This has been a hard month for the United States and our allies. It has been particularly brutal for the Afghans as the crisis in their country rages on and does not promise a happy ending.
President Joseph Biden, who I voted for and still strongly support, has made what seem to be tragic strategic errors as he winds down the American commitment in Afghanistan. But one of the lessons I learned during my years of leading comparatively small government agencies is that in times of multi-dimensional crises––times where manifold forces rush in from different directions––the full story will not be known until the smoke clears. Then, calm minds can think and analyze together.
It is clear that mistakes were made, beginning with the U.S invasion of the country 20 years ago and continuing through today. We need to learn from those mistakes. The goal, therefore, should be to seek the facts and the truth, identify the missteps, and enact policies to ensure they never occur again. It is then that those who were leaders throughout the years of compounding errors can be held to account.
That is what a competent government would do. However, we Americans instead seek partisan advantage in the chaos. My knowledge about Afghanistan and the war is limited to what I pick up in the news, and my guess is that the same goes for most Americans. As time progresses, we will learn more, and I am holding my final judgement until such a time.
Domestic Issues are Obscured
In the meantime, there are domestic issues that have been obscured by the unfolding tragedies of war. The biggest of these is our dysfunctional politics and the damage being inflicted on our democratic system of governance by a divisive brand of partisanship. The work of our government is being compromised by America’s increasingly hostile politics. We are no longer a nation united around common principles, but a nation divided into factions and competing interest groups.

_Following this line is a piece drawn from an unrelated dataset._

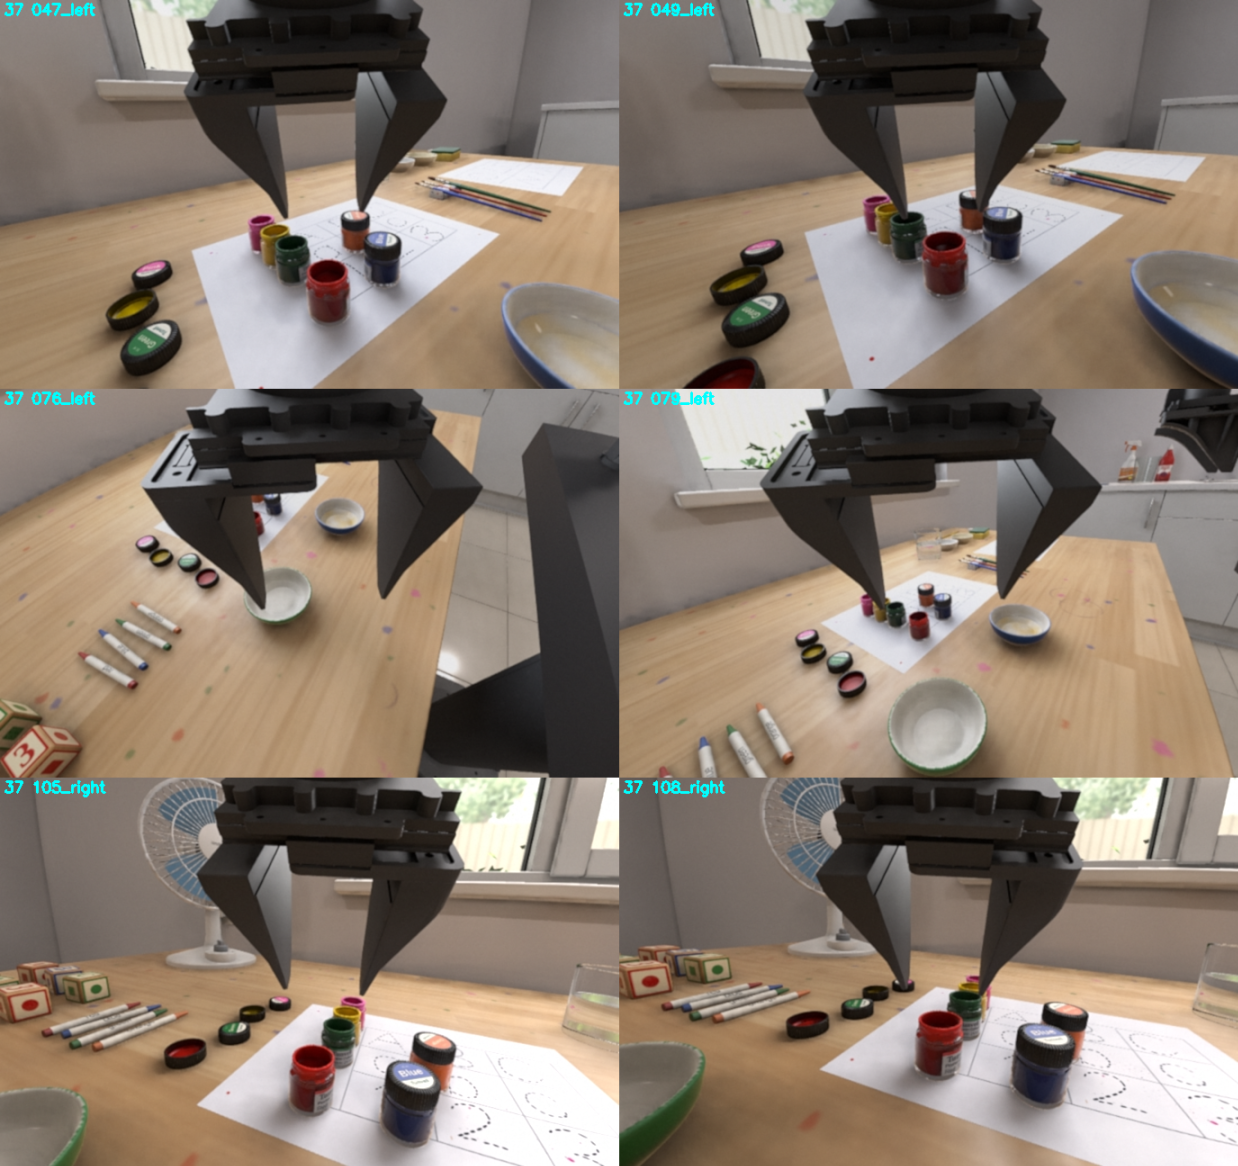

This is not new. I wrote about the same issue in my book a decade ago: “When our union’s founders turned from fighting an oppressor to forming a nation, they were not of one mind, but they held a common vision: the idea of a democratic form of government that was committed to ensuring justice and domestic tranquility, promoting the general welfare and securing the ‘blessings of liberty’ for their generation and generations to come…
“Moving from the generalities of a shared vision to the particulars of a new government required ongoing and thoughtful debate, careful listening and constant compromise. In the process they found that the tensile strength of the infant nation’s fabric increased as pieces of competing arguments were woven into a whole cloth that has held the country together for more than two centuries: the Constitution of the United States of America.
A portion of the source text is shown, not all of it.